Schwäbische Zeitung: Trost von Gauck und Kretschmann - Leitartikel
Leutkirch (ots)
Ein evangelischer Pastor und ein katholischer Lehrer taten bei der Gedenkveranstaltung in Titisee-Neustadt ihre Arbeit: Sie hörten zu, trösteten, gaben Orientierung, beteten mit den Menschen, die an dem kalten Samstagmorgen im Münster St. Jakobus in Neustadt zusammengekommen waren, weil ein Verwandter, ein Freund oder ein Kollege ums Leben gekommen war. Bundespräsident Joachim Gauck, er war zu DDR-Zeiten evangelischer Pastor, und Ministerpräsident Winfried Kretschmann, der Lehrer und bekennende Katholik, wurden für die vielen von der Brandkatastrophe im Schwarzwald betroffenen Menschen zu Stützen: Sie gaben Halt und Kraft.

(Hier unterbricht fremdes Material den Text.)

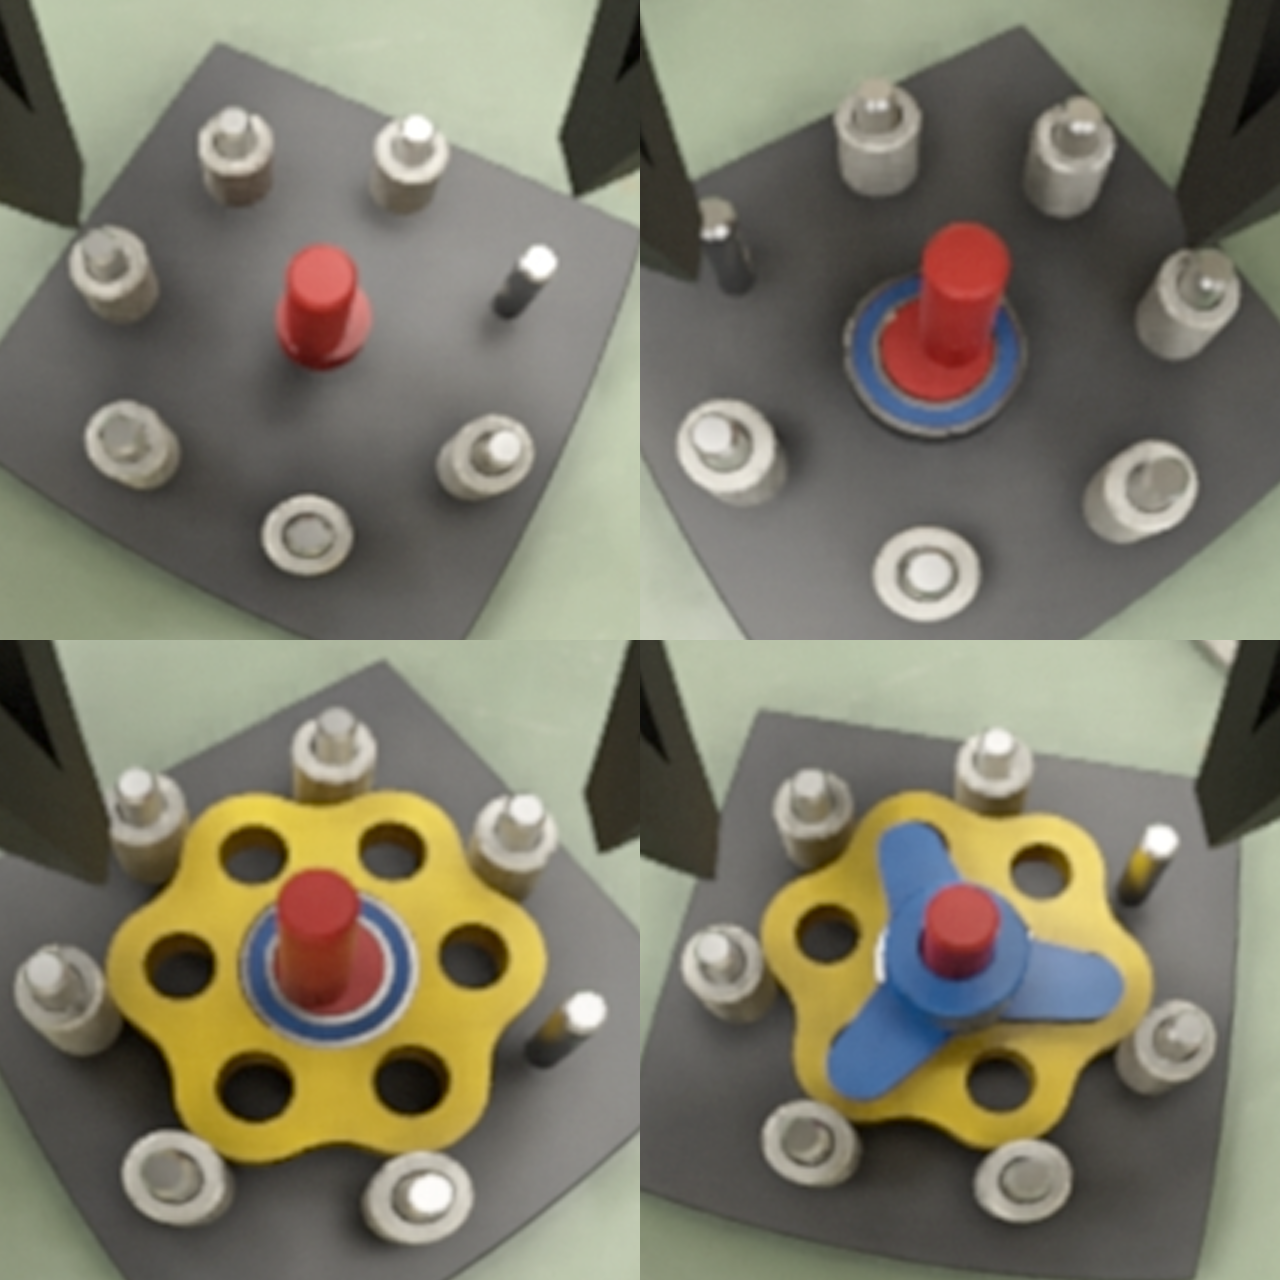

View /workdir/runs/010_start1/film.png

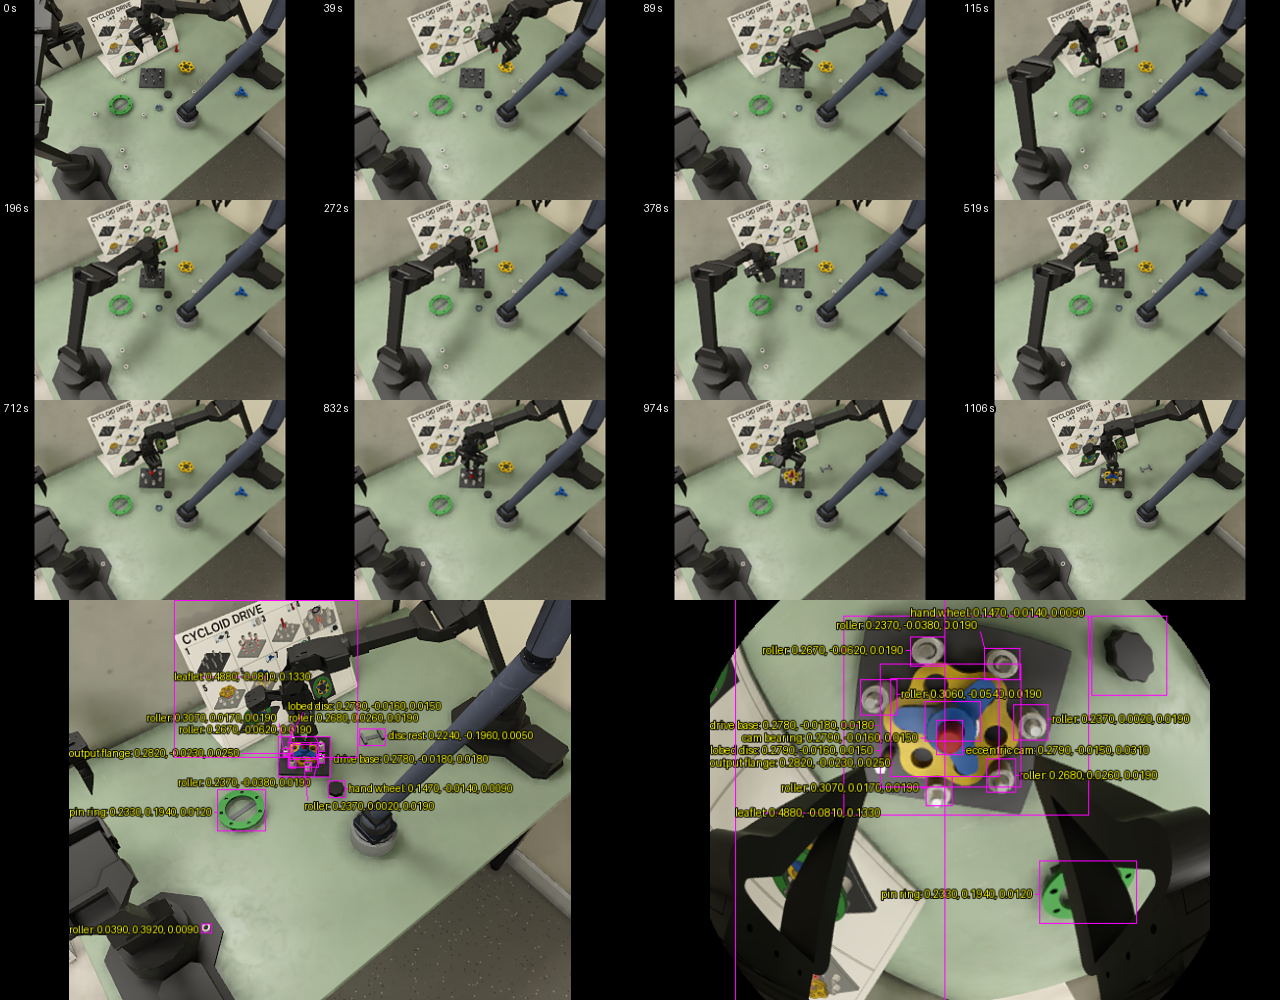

In dieser Situation versuchen sich Gauck und Kretschmann ebenso wenig wie die Bischöfe Robert Zollitsch und Ulrich Fischer an Erklärungen für das Unerklärliche. Denn das kriminaltechnische Untersuchungsergebnis zur Frage, warum eine Gasflasche in einer Behindertenwerkstatt stand, mag wichtig sein, gibt aber keine Antwort auf die vielen Fragen, die die Menschen bewegen.
Politiker wie Bundespräsident Gauck und Ministerpräsident Kretschmann braucht unser Land gerade jetzt. Gestandene Frauen und Männer, die auch mal an Mikrophonen und Reportern vorbei gehen können, ohne dabei automatisch Sprechblasen abzusondern. Politiker, die es aushalten, dass sie zwar gefragt sind, aber in diesem Fall nichts zu sagen haben. Und die das auch zugeben können. Sie sind die Gegenentwürfe zu den blassen Politiker-Technokraten, die in einem Atemzug vom Klimaschutz über die Euro-Finanzkrise bis hin zu demographischen Wandel alles erklären und den politischen Gegner gleich noch mit abbügeln.
Die Erkenntnis bleibt nach der Tragödie von Titisee-Neustadt - nicht nur als Hinweis in die Politik hinein, sondern auch an Kirchen, Wirtschaft, Medien: Wähler, Gläubige, Kunden und Leser wünschen sich stärker denn je Glaubwürdigkeit und Authentizität. Das sind Werte, die von den jeweils Handelnden Rückgrat, Glauben und Überzeugung erfordern.